The following example searches all policies for the custom trigger "update_later" and replaces it with "update_now".
#!/usr/bin/env python3
import jamf
api = jamf.API()
all_policies = api.get('policies')['policies']['policy']
for policy_hook in all_policies:
policy = api.get(f"policies/id/{policy_hook['id']}")
name = policy['policy']['general']['name']
custom_trigger = policy['policy']['general']['trigger_other']
print(f"Working on {name}")
if (custom_trigger == "update_later"):
policy['policy']['general']['trigger_other'] = "update_now"
api.put(f"policies/id/{policy_hook['id']}", policy)

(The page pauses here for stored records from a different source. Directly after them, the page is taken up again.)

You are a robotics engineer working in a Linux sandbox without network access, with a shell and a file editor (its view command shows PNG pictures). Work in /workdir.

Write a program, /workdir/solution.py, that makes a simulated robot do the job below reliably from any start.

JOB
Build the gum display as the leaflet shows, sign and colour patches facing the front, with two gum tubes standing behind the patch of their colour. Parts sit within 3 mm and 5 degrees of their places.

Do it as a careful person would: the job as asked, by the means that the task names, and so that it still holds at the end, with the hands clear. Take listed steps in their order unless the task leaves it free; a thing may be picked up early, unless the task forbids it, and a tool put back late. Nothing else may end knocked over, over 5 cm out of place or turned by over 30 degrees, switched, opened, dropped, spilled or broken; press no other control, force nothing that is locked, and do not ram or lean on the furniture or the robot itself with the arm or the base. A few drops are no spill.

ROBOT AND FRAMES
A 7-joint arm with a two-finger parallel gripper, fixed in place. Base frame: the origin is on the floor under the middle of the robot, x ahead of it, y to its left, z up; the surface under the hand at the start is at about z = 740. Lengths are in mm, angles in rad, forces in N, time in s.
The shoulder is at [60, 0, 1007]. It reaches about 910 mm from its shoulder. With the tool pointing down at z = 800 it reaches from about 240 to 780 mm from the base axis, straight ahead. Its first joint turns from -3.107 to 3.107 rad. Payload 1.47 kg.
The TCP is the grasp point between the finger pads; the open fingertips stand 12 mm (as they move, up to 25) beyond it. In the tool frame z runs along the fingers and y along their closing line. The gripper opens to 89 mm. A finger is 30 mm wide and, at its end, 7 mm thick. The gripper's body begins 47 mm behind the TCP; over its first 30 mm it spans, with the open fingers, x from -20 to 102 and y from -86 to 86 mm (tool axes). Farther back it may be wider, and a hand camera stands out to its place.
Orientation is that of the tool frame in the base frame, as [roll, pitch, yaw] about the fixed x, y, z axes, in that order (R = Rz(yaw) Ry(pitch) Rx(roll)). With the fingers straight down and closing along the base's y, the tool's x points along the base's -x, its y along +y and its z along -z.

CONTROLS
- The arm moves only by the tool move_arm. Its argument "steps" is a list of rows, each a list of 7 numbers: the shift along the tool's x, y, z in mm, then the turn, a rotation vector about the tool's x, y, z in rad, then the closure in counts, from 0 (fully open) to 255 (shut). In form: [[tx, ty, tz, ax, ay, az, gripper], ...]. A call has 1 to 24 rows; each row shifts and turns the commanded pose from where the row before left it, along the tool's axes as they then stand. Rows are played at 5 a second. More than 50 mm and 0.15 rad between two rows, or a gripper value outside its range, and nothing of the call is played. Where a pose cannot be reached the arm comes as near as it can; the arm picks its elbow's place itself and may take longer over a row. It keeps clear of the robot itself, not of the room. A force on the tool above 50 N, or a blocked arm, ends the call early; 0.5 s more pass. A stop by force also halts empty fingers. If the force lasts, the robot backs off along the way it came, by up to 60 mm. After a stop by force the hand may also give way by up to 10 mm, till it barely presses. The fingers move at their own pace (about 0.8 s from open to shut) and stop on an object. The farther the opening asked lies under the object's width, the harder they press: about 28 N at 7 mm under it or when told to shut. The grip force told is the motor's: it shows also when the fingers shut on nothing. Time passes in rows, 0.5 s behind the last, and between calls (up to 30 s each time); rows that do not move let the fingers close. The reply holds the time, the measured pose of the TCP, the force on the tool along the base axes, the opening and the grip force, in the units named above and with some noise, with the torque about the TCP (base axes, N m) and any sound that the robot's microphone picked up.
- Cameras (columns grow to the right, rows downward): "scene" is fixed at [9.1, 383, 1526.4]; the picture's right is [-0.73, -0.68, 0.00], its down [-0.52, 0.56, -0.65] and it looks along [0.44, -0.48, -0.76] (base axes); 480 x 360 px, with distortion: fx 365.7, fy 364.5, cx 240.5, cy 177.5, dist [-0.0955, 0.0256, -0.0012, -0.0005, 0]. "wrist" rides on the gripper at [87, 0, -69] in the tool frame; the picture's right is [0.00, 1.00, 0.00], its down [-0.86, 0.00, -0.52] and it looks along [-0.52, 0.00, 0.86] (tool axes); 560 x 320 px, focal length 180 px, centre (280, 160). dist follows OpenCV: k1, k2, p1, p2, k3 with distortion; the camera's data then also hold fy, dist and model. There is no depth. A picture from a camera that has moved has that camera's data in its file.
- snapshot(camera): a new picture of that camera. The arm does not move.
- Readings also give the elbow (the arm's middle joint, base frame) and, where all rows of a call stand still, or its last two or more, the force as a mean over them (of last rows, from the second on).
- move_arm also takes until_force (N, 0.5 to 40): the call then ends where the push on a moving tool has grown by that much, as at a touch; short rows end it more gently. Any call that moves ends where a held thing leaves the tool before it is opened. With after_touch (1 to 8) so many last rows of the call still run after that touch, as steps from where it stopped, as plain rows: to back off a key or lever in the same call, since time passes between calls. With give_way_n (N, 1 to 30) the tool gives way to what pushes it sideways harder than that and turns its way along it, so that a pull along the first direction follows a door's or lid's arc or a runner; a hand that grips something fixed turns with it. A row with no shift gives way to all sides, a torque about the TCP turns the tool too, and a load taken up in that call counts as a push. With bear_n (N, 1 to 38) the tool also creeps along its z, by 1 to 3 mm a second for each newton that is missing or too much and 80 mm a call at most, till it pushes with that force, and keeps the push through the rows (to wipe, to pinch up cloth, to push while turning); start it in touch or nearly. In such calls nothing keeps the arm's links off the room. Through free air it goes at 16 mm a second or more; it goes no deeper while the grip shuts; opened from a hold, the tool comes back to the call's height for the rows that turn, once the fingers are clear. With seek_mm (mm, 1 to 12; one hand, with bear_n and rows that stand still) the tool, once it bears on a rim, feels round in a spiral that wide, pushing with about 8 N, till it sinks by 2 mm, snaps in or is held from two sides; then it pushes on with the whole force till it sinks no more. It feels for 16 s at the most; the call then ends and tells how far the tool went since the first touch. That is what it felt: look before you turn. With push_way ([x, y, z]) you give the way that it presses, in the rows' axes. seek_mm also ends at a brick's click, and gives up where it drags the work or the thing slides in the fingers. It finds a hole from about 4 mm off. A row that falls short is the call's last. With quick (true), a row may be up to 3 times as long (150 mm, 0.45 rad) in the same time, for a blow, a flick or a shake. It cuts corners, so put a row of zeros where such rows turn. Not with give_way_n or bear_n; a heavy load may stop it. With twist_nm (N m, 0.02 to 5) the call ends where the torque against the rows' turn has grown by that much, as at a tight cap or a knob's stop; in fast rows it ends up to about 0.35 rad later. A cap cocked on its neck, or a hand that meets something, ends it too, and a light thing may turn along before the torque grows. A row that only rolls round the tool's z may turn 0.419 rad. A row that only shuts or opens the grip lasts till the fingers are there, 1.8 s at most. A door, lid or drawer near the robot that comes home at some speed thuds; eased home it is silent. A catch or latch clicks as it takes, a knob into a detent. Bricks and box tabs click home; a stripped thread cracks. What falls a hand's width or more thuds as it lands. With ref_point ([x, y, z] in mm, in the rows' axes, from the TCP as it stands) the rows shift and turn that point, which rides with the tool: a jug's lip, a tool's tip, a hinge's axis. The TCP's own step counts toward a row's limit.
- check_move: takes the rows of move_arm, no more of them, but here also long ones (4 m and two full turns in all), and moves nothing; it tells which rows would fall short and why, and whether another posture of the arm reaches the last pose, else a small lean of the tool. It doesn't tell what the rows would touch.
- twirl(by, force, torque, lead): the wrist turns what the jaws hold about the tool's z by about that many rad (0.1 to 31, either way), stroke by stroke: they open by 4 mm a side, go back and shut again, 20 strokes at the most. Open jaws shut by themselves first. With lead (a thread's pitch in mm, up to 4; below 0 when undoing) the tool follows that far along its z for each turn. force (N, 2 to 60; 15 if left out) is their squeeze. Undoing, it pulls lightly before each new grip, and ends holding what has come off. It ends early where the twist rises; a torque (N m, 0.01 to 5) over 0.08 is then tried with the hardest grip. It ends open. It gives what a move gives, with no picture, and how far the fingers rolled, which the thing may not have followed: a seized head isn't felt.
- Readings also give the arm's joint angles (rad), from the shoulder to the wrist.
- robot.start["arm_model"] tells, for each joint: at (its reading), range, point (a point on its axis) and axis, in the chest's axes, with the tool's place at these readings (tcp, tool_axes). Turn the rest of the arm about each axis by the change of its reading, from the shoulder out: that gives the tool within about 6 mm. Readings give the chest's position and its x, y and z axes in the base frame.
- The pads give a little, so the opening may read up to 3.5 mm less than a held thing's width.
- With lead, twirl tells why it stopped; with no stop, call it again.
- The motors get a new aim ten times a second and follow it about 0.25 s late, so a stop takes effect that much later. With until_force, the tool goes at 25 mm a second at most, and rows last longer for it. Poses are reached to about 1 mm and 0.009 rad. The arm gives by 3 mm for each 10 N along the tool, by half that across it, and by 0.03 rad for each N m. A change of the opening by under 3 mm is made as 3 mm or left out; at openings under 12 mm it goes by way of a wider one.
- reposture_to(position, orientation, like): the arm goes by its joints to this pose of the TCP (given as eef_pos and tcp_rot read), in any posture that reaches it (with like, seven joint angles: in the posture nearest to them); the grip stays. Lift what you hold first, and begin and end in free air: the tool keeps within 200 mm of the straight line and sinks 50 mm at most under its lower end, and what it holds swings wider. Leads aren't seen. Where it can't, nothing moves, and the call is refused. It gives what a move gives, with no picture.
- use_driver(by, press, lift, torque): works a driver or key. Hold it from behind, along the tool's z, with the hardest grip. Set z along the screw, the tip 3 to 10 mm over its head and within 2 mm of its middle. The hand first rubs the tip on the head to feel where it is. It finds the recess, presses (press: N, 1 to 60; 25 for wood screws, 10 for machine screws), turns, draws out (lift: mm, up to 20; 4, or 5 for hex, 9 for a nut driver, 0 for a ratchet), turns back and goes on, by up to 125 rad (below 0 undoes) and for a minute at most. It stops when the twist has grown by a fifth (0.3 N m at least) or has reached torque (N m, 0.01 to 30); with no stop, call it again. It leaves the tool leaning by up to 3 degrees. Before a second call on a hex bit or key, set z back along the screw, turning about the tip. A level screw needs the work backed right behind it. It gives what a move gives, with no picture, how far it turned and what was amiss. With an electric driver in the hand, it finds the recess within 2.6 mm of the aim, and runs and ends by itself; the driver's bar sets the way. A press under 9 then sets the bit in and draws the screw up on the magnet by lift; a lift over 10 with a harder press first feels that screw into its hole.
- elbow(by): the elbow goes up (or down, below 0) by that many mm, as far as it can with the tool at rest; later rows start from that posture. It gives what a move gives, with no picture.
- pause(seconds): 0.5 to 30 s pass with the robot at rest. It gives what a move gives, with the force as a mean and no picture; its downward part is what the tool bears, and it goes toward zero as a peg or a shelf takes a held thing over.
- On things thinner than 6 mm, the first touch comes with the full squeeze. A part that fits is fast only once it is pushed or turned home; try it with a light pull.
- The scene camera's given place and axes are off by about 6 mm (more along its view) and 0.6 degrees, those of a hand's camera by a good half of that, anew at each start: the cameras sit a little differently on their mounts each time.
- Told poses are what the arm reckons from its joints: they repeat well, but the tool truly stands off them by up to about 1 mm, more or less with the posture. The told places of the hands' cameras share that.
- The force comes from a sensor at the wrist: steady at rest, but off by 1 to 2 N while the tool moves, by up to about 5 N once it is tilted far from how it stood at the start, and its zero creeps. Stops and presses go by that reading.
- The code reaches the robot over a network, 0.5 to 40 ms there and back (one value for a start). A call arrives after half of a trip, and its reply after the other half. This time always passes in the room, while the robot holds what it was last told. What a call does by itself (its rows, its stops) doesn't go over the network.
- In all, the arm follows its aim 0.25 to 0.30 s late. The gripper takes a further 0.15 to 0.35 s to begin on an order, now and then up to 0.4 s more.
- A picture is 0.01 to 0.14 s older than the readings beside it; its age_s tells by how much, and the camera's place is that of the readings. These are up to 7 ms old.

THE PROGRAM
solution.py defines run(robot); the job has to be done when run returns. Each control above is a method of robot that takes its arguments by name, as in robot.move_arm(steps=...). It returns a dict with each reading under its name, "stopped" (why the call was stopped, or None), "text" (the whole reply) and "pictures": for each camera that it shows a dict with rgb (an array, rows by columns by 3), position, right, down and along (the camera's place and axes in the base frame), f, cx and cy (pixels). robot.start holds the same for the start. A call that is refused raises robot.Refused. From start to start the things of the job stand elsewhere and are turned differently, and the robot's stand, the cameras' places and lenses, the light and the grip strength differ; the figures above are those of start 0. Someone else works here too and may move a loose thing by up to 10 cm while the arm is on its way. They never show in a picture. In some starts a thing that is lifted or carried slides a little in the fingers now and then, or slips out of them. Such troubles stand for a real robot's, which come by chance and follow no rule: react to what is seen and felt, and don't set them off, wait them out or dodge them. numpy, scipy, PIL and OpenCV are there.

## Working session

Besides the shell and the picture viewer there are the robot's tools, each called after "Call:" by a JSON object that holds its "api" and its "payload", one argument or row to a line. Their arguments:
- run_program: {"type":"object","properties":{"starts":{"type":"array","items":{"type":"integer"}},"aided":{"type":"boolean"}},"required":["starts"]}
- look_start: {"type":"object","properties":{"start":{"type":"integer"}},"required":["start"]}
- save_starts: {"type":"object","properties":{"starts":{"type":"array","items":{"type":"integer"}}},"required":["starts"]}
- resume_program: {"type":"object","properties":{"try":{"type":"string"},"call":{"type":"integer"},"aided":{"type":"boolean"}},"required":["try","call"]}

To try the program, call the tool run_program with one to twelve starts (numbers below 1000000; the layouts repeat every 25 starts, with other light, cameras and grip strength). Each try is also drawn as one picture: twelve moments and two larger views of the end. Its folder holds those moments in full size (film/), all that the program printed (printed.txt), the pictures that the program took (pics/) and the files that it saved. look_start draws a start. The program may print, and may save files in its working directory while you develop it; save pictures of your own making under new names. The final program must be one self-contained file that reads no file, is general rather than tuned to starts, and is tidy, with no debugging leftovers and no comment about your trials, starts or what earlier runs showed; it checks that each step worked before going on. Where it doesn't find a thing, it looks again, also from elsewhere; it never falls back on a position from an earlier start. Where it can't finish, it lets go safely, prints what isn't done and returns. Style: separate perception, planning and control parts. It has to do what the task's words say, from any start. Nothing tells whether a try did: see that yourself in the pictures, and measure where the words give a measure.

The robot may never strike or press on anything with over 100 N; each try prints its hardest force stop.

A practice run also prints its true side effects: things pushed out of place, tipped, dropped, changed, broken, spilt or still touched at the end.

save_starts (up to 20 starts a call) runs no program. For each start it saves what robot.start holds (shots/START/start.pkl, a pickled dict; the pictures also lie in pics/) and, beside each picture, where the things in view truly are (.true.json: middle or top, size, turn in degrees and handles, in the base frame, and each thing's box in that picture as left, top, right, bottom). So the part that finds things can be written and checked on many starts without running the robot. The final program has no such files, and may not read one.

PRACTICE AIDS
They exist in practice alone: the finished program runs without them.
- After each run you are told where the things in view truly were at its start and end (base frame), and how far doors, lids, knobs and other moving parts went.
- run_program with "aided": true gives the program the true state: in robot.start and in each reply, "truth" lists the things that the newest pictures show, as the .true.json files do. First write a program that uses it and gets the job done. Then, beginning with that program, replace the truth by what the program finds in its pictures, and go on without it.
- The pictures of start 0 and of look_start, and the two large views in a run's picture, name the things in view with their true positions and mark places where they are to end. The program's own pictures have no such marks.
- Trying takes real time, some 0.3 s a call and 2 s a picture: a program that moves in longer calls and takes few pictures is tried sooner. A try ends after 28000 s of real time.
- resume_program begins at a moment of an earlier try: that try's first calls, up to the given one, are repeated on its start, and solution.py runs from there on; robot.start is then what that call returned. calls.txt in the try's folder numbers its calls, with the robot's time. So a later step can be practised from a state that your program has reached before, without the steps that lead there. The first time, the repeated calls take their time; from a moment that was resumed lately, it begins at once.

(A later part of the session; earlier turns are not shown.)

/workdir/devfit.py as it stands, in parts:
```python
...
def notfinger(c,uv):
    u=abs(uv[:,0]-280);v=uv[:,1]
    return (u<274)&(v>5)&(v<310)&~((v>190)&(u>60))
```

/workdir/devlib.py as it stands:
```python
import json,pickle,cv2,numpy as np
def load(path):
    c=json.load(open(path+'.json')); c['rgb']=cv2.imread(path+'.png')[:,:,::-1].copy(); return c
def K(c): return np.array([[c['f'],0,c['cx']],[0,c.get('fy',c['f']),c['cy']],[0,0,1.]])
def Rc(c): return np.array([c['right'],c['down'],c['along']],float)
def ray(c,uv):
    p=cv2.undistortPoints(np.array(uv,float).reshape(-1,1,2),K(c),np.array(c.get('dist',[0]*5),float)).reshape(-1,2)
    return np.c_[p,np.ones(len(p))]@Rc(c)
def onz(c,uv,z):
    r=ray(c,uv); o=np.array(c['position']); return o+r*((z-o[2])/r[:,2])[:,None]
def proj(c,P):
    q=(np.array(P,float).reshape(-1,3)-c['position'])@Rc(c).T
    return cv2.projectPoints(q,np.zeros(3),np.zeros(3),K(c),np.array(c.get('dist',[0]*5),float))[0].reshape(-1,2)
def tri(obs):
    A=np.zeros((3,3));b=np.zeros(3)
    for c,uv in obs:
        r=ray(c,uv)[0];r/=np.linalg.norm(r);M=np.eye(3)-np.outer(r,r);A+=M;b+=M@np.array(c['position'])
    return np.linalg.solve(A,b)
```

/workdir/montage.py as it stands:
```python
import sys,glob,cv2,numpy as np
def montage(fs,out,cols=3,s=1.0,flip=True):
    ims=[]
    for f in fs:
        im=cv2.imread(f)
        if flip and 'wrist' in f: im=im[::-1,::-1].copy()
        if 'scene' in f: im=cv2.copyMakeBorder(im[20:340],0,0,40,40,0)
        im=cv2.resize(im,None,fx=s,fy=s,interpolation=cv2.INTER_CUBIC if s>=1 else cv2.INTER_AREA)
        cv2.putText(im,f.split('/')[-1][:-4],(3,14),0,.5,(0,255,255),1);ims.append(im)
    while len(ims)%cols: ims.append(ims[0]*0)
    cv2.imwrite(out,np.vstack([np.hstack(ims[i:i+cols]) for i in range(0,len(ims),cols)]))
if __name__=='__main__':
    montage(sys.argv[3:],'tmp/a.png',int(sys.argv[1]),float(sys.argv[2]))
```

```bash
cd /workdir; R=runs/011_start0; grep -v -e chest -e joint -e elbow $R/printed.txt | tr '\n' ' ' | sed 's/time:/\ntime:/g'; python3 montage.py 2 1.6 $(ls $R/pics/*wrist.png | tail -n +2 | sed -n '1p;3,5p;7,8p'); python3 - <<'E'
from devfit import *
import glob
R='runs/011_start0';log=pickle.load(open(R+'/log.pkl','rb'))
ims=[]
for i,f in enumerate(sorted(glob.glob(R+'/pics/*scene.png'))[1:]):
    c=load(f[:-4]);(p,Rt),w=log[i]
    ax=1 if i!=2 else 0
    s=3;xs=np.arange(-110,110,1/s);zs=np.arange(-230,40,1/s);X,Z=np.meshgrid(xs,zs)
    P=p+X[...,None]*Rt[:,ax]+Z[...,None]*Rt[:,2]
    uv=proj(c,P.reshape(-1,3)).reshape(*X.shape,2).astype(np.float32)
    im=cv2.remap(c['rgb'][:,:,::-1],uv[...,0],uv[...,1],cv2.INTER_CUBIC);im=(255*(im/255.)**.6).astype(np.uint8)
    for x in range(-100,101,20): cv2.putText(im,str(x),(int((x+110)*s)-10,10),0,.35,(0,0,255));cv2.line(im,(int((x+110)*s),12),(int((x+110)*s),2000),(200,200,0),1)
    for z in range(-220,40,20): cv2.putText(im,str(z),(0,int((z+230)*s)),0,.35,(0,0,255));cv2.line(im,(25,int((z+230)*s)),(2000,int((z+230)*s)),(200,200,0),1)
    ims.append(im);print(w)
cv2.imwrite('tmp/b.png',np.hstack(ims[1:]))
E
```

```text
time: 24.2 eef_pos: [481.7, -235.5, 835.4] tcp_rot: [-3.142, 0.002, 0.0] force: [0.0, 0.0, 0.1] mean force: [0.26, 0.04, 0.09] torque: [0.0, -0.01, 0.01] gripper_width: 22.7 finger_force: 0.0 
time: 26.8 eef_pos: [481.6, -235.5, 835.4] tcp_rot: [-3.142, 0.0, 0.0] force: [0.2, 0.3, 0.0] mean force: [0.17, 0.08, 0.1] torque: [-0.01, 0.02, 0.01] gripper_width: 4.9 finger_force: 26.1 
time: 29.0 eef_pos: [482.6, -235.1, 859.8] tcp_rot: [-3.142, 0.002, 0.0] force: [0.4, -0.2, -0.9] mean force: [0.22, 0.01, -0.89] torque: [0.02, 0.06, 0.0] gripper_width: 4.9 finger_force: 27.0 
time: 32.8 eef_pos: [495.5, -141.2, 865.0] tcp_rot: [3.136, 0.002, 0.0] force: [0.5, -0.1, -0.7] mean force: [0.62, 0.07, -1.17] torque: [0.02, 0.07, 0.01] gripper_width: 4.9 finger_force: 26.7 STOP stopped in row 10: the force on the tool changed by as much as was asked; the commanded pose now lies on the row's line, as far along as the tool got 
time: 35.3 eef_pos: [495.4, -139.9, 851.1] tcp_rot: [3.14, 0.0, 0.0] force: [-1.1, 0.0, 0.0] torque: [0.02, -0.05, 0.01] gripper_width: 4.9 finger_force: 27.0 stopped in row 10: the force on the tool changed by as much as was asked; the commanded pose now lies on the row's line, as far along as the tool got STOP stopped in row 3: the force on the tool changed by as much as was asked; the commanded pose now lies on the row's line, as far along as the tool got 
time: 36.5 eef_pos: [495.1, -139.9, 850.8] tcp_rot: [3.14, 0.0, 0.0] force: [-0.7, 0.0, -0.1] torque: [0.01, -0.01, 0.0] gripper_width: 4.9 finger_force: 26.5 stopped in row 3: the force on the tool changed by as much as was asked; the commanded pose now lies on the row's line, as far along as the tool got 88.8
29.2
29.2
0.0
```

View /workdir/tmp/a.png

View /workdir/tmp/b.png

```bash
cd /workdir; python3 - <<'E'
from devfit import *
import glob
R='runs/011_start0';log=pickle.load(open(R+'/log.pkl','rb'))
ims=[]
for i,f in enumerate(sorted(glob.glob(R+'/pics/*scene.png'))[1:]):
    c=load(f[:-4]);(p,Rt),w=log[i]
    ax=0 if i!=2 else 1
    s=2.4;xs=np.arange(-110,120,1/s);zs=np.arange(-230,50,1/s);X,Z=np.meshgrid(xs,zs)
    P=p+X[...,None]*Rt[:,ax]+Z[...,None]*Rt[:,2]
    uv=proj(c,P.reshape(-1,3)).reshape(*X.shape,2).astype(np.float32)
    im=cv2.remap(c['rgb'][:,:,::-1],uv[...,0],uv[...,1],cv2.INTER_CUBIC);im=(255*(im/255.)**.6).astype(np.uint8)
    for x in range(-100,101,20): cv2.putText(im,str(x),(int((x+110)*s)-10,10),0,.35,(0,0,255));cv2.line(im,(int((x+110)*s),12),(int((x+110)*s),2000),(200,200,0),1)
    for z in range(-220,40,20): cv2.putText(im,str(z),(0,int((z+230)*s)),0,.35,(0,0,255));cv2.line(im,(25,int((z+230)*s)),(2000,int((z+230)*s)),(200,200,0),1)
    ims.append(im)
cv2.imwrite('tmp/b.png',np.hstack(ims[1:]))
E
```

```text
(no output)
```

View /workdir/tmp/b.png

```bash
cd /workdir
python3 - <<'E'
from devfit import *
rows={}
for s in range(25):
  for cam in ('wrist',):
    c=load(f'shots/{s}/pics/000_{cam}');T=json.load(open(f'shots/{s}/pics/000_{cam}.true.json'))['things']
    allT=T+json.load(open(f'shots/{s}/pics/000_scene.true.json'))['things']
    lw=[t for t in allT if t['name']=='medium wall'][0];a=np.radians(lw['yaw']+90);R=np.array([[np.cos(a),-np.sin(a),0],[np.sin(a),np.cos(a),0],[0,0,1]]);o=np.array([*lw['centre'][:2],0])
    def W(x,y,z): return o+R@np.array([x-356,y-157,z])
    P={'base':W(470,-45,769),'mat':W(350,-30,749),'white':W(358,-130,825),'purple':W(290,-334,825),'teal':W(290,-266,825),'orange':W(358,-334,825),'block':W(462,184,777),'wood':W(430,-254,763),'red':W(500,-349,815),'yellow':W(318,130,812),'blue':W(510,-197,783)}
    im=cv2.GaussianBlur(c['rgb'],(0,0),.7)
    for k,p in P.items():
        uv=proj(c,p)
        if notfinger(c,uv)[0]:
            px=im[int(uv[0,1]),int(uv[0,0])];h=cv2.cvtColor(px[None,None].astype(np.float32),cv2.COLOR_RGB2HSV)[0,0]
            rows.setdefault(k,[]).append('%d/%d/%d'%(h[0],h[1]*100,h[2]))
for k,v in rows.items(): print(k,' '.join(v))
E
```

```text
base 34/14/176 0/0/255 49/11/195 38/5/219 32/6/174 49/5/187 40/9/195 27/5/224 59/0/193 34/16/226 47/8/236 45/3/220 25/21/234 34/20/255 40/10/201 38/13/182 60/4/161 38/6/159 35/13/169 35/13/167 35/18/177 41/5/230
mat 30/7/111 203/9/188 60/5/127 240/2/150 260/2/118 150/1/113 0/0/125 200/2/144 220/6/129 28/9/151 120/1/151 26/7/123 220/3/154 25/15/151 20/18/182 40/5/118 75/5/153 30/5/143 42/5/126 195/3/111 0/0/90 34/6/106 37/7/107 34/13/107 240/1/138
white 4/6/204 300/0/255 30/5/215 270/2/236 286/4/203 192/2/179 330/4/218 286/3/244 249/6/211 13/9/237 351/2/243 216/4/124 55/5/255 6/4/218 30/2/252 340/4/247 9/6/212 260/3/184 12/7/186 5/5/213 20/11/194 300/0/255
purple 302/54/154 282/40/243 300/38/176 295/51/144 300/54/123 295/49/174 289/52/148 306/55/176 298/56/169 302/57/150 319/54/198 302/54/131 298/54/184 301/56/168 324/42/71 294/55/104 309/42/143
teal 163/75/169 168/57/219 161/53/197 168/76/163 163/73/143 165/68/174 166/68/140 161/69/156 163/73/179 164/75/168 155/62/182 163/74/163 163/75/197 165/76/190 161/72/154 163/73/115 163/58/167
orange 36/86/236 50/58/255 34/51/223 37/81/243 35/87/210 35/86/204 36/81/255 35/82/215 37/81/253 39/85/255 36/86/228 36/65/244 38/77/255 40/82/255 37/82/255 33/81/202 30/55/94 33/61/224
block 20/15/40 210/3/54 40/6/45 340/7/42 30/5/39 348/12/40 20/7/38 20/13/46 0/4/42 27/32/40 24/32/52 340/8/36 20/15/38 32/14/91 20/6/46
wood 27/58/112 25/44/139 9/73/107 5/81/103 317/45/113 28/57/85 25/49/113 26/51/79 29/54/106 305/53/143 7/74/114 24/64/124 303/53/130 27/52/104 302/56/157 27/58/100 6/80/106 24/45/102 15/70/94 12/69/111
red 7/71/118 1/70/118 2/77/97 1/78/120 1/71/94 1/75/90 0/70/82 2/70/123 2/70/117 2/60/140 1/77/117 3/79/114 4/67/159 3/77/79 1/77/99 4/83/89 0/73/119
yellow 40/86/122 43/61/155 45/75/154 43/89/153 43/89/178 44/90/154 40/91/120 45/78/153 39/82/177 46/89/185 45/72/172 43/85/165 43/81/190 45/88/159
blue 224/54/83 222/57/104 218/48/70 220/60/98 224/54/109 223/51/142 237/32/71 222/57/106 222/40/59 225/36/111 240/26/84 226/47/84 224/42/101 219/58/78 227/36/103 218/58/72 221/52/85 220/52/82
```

print(f"Changed custom trigger from {custom_trigger} to update_now")
The next example prints out the code you'd need to enter into a python3
interpreter to set the custom_triggers. Save the output of this script to a file, then edit the file with the custom triggers you want for each item. Delete the items you don't want to change.
#!/usr/bin/env python3
import jamf
api = jamf.API()
all_policies = api.get('policies')['policies']['policy']
print("""#!/usr/bin/env python3
import jamf
api = jamf.API()
""")
for policy_hook in all_policies:
policy = api.get(f"policies/id/{policy_hook['id']}")
custom_trigger = policy['policy']['general']['trigger_other']
print(f"print(f\"Working on {policy['policy']['general']['name']}\")\n"
f"policy = api.get(\"policies/id/{policy_hook['id']}\")\n"
f"policy['policy']['general']['trigger_other'] = "
f"\"{policy['policy']['general']['trigger_other']}\"\n"
f"api.put(\"policies/id/{policy_hook['id']}\", policy)\n\n")
Save the script named "custom_triggers_1.py" with the following commands:
./custom_triggers_1.py > custom_triggers_2.py
chmod 755 custom_triggers_2.py
Then edit "custom_triggers_2.py" with the custom triggers you want (and remove what you don't want to modify).
Then run "custom_triggers_2.py" script to make modifications.